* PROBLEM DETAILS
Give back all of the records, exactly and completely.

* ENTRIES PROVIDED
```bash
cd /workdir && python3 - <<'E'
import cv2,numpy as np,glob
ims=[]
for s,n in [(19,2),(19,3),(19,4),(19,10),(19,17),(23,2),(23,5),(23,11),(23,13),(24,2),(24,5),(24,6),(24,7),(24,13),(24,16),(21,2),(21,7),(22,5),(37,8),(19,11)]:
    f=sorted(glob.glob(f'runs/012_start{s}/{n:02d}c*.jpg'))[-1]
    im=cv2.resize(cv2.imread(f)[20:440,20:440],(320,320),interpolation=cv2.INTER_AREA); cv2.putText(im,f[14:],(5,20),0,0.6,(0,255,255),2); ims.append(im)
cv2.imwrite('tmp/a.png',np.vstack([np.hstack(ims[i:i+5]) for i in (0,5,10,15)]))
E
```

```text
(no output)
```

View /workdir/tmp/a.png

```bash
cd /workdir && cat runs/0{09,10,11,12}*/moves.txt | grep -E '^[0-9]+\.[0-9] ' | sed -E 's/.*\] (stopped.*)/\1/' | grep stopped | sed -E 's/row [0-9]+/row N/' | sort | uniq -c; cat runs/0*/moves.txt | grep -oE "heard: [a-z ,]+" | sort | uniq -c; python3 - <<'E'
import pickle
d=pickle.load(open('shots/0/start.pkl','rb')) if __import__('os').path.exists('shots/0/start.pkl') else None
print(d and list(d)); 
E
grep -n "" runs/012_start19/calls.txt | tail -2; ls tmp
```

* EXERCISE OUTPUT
```bash
cd /workdir && python3 - <<'E'
import cv2,numpy as np,glob
ims=[]
for s,n in [(19,2),(19,3),(19,4),(19,10),(19,17),(23,2),(23,5),(23,11),(23,13),(24,2),(24,5),(24,6),(24,7),(24,13),(24,16),(21,2),(21,7),(22,5),(37,8),(19,11)]:
    f=sorted(glob.glob(f'runs/012_start{s}/{n:02d}c*.jpg'))[-1]
    im=cv2.resize(cv2.imread(f)[20:440,20:440],(320,320),interpolation=cv2.INTER_AREA); cv2.putText(im,f[14:],(5,20),0,0.6,(0,255,255),2); ims.append(im)
cv2.imwrite('tmp/a.png',np.vstack([np.hstack(ims[i:i+5]) for i in (0,5,10,15)]))
E
```

```text
(no output)
```

View /workdir/tmp/a.png

```bash
cd /workdir && cat runs/0{09,10,11,12}*/moves.txt | grep -E '^[0-9]+\.[0-9] ' | sed -E 's/.*\] (stopped.*)/\1/' | grep stopped | sed -E 's/row [0-9]+/row N/' | sort | uniq -c; cat runs/0*/moves.txt | grep -oE "heard: [a-z ,]+" | sort | uniq -c; python3 - <<'E'
import pickle
d=pickle.load(open('shots/0/start.pkl','rb')) if __import__('os').path.exists('shots/0/start.pkl') else None
print(d and list(d)); 
E
grep -n "" runs/012_start19/calls.txt | tail -2; ls tmp
```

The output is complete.